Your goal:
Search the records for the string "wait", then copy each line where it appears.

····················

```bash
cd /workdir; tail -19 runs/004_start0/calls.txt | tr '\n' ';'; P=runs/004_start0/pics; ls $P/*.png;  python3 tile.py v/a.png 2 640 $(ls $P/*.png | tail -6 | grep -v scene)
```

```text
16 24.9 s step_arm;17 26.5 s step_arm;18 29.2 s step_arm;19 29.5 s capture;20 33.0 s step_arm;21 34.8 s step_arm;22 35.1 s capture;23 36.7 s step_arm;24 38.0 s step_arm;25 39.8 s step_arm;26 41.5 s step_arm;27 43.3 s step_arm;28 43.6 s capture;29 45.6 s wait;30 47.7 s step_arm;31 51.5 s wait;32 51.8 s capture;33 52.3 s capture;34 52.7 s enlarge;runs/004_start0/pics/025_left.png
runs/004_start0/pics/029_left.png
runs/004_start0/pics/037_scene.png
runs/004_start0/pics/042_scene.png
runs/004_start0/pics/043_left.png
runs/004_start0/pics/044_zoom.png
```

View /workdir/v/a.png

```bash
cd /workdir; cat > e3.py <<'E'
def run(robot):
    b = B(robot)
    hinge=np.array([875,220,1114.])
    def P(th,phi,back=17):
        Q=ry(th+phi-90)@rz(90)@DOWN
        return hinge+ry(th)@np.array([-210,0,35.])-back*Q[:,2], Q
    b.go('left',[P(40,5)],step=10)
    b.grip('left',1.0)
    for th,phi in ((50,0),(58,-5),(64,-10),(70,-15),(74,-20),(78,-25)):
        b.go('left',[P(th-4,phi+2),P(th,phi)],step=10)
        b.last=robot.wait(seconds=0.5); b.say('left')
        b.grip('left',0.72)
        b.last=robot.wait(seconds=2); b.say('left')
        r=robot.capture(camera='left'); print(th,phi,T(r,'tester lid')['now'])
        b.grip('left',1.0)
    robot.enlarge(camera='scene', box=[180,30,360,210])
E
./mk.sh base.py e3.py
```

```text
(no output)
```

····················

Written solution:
16 24.9 s step_arm;17 26.5 s step_arm;18 29.2 s step_arm;19 29.5 s capture;20 33.0 s step_arm;21 34.8 s step_arm;22 35.1 s capture;23 36.7 s step_arm;24 38.0 s step_arm;25 39.8 s step_arm;26 41.5 s step_arm;27 43.3 s step_arm;28 43.6 s capture;29 45.6 s wait;30 47.7 s step_arm;31 51.5 s wait;32 51.8 s capture;33 52.3 s capture;34 52.7 s enlarge;runs/004_start0/pics/025_left.png
        b.last=robot.wait(seconds=0.5); b.say('left')
        b.last=robot.wait(seconds=2); b.say('left')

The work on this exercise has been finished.